As the universe expanded and cooled, normal matter melted into gases, dust, planets, stars, and galaxies. However, when astronomers count the estimated mbades of these objects, they only represent about half of what cosmologists say should be present.

"We should have everything we had today when the universe was 400,000 years old," said Philip Kaaret, principal investigator at the University of Iowa (UI ) in the United States, who directs the mission.

Researchers believe that the missing material may be in hot gas located either in the space between galaxies or in galactic halos, extended components surrounding individual galaxies.

HaloSat will study gas in the halo of the Milky Way which is around 2 million degrees Celsius. At such high temperatures, oxygen throws most of its eight electrons and produces the X-rays that HaloSat will measure.

Other X-ray telescopes, such as NASTRON's Neutron star Interior Composition Explorer and the Chandra X-ray observatory, study individual sources by observing small spots of the sky.

HaloSat will look at the entire sky, 100 square degrees at a time, which will help determine whether the diffused galactic halo has the shape of a fried egg or a sphere.

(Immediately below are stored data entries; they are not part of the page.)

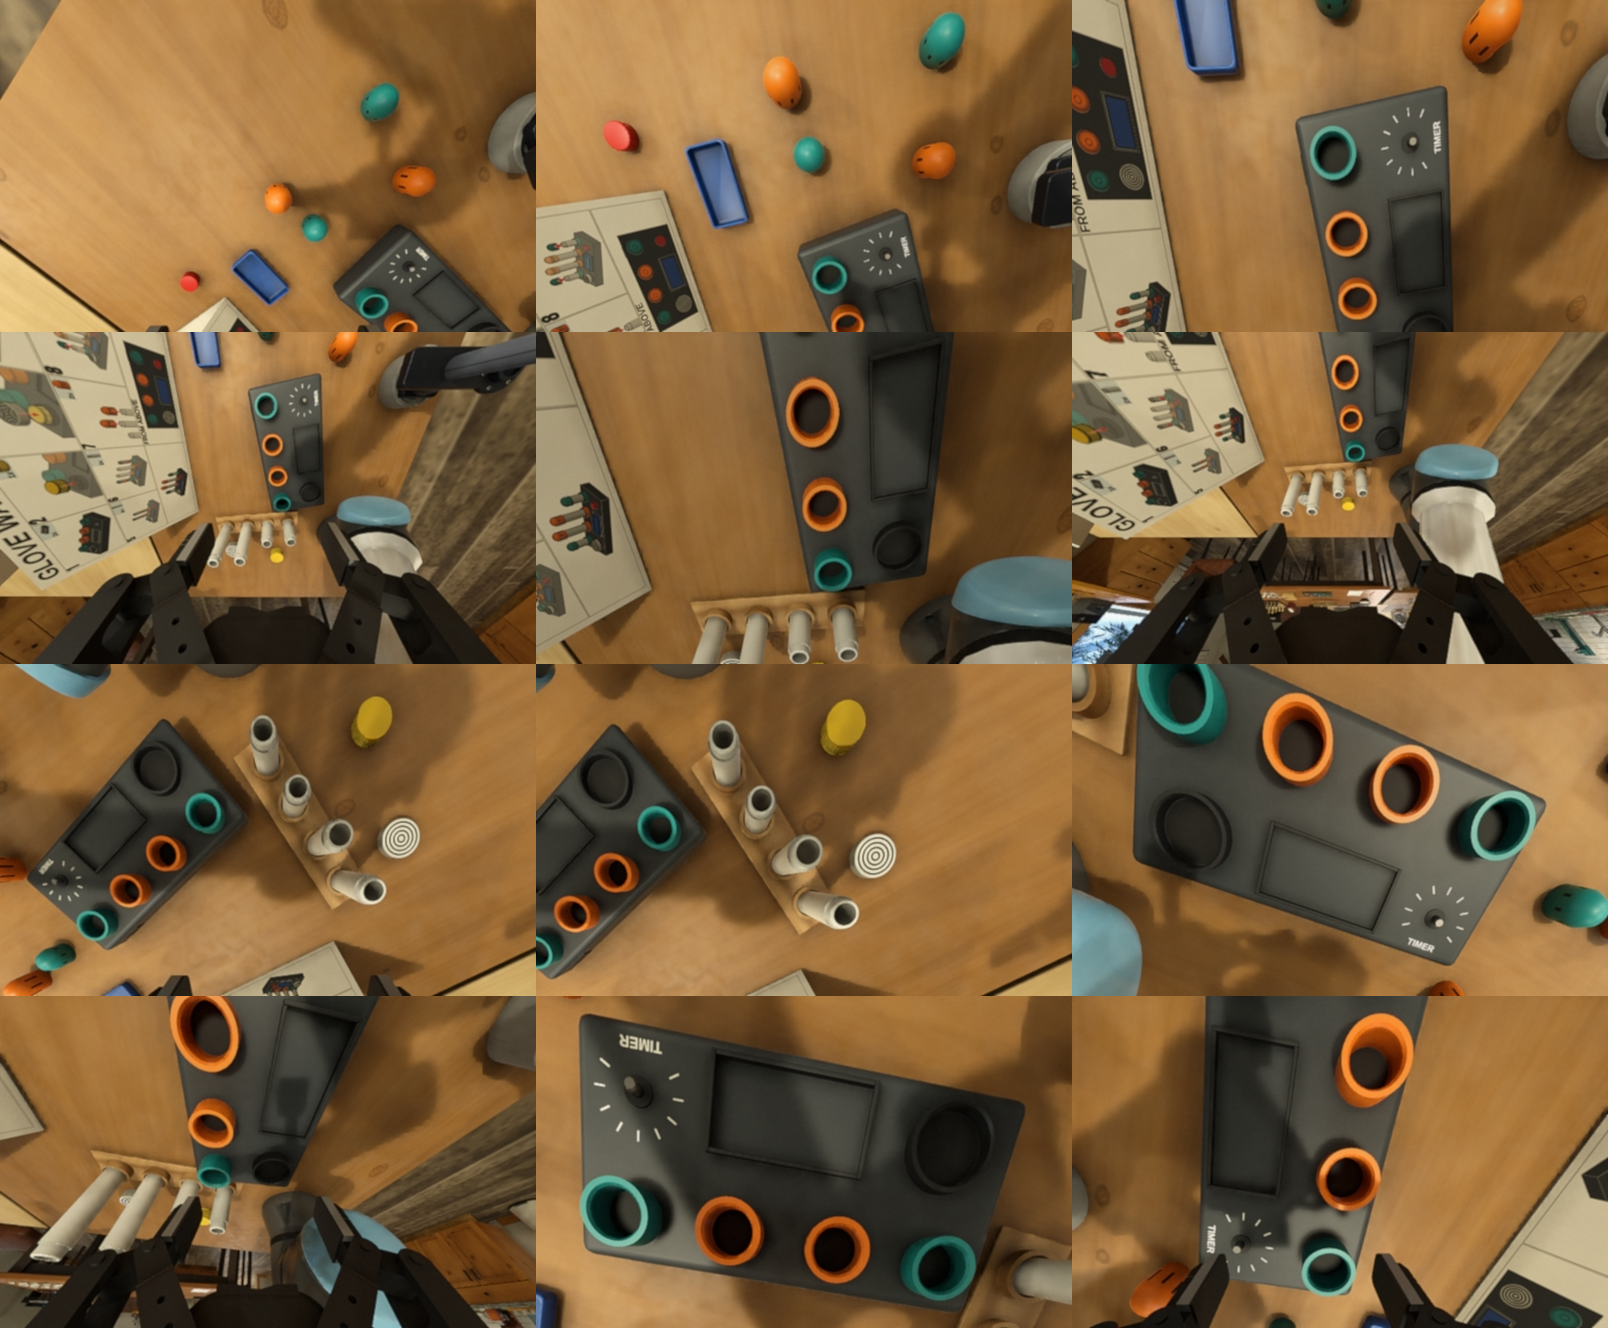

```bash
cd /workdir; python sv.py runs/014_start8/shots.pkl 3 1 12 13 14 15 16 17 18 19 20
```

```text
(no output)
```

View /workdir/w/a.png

"If you think of the galactic halo in the fried egg model, it will have a different luminosity distribution when you look at it from the Earth rather than when you look at wider angles," said Keith Jahoda , astrophysicist. at NASA's Goddard Space Flight Center in the United States.

"If it's in a quasi-spherical shape, compared to the dimensions of the galaxy, then we expect it to be closer to the same brightness in all directions" said Jahoda.

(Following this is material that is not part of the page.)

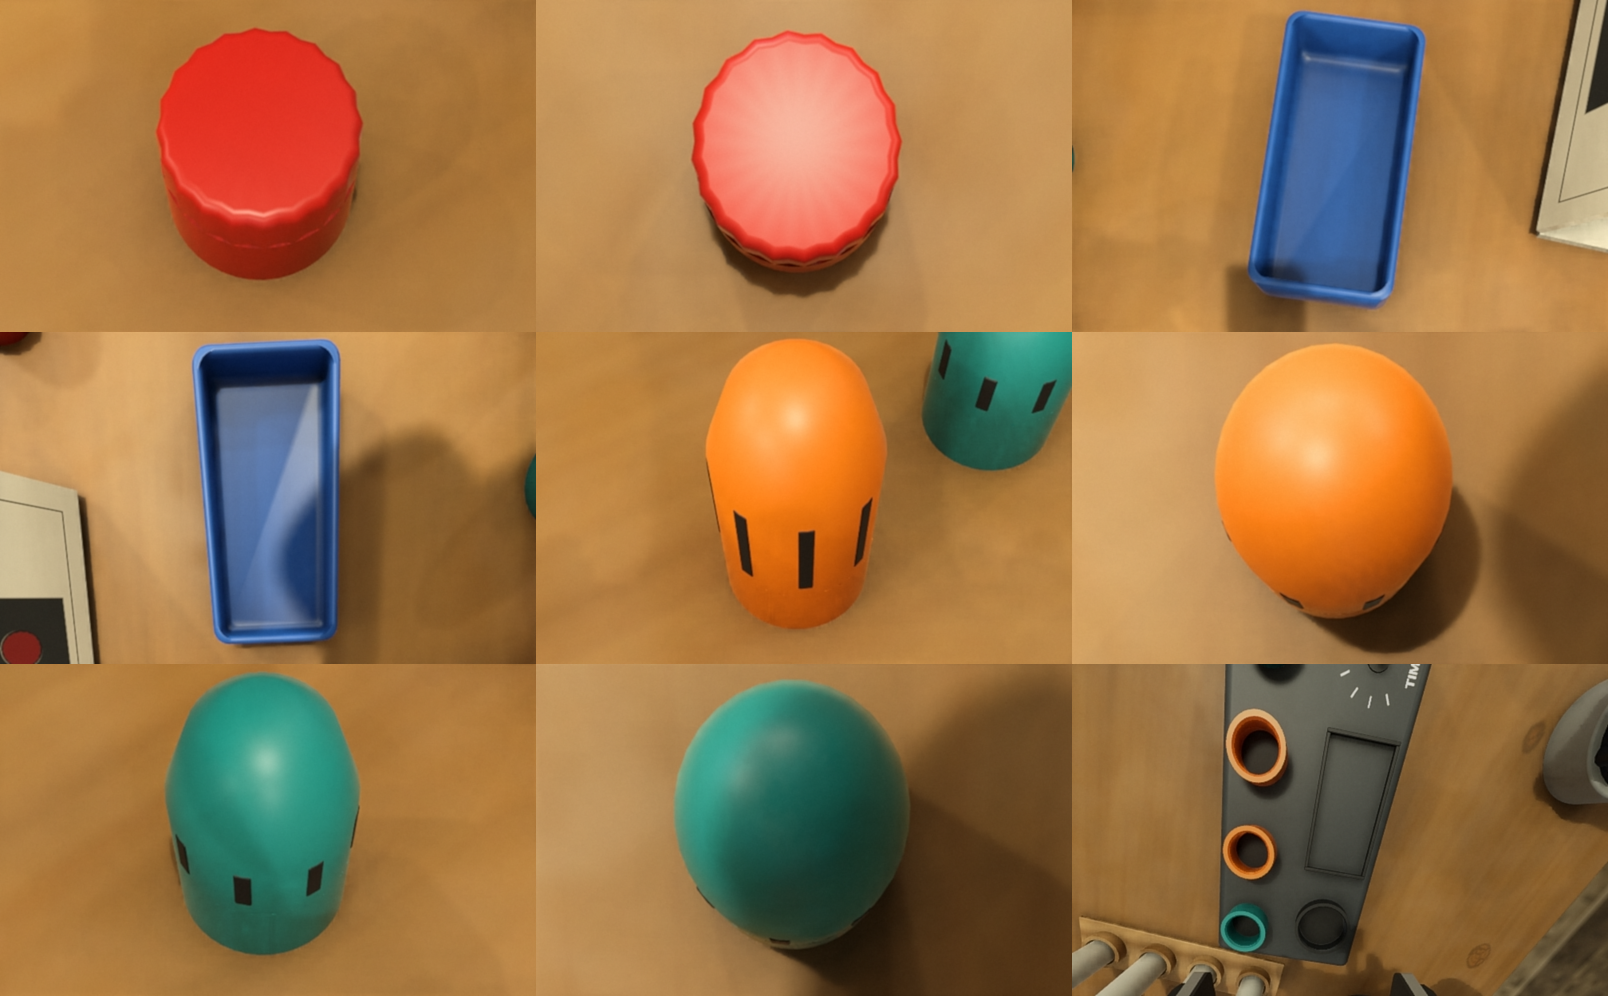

The shape of the halo will determine its mbad, which will help scientists to understand if the missing matter of the universe is in galactic halos or elsewhere. HaloSat will collect most of its data for 45 minutes on the night half of its 90-minute orbit around the Earth.

On the day side, the satellite recharges using its solar panels and transmits the data to NASA's Wallops flight facility in Virginia, which relays the data to the Mission Operations Control Center. at Blue Canyon Technologies in Colorado.

HaloSat measures approximately 10x20x30 centimeters and weighs approximately 12 kilograms.